Thursday, December 22, 2022

Avatar: The Way of Water


AVATAR: THE WAY OF WATER   ***

James Cameron
2022























IDEA:  After starting a family on Pandora and enjoying years of peace, Jake and Neytiri once again find themselves threatened by colonizing human forces. To escape, they join a seafaring clan that teaches them how to exist in the water.

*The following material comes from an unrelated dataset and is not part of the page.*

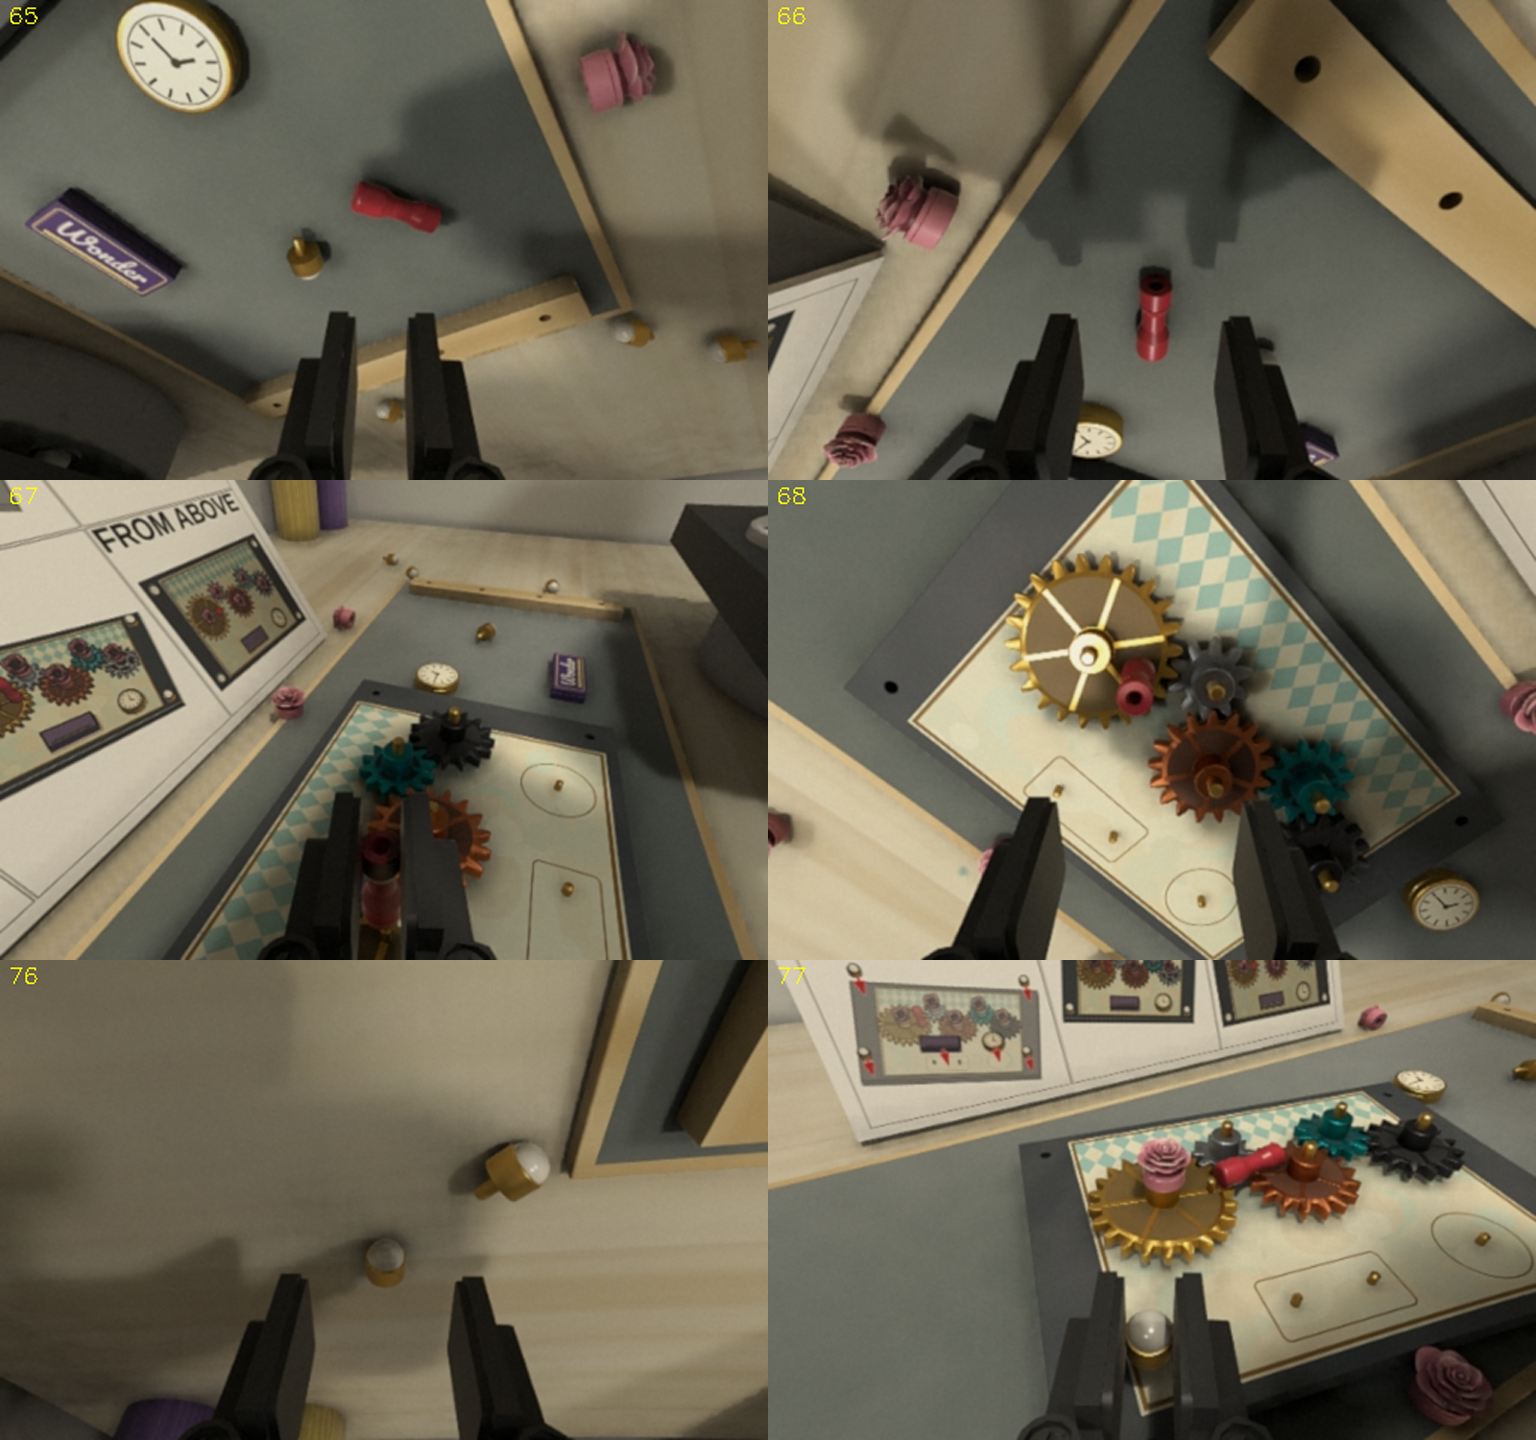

BLURB:  Whatever their shortcomings, James Cameron’s Avatar films are sui generis in the history of cinema; they’re exorbitantly budgeted, technologically groundbreaking auteurist epics whose primary pleasures, despite the storytelling intentions of their maker, have little to do with narrative concerns. Cinema has been a vehicle for spectacle since its inception, and blockbusters have long privileged the form as one of attractions above all, but Avatar feels somehow different. Perhaps it’s the fact that Cameron, with all the resources at his disposal, has mobilized the true vanguard of moving-image technology in the service of a story and characters that are almost perversely disproportionate in quality and interest. That’s not to say that the story or characters don’t elicit our involvement and emotional identification; the narrative may be trite, but Cameron is enough of a savvy storyteller to make it sing dramatically. Yet one might find themselves (literally) looking past those conventions, entranced by how palpable the blubber of that alien whale appears in 3D, or how it really feels like it’s raining in the theater. The telepresence conjured by Cameron’s use of the technology is so consistently potent that Avatar almost aches to be experienced outside of traditional narrative viewing habits. As in the first film, whose novelty of discovery the new one inevitably lacks, The Way of Water is best when it engages in pure sensory play, particularly in the scenes of marine exploration. These moments are wondrous and enveloping, so hyperreal at times they would mimic lucid dreaming if not for the visible boundaries of the screen. While this sequel offers several elements that spice up the formula of the first - not least among them the Sully children and the reef tribe, who add new layers to the themes of transhumanism and cultural belonging - The Way of Water works mostly because it furnishes a perceptual experience that doesn’t currently have any cinematic analogue.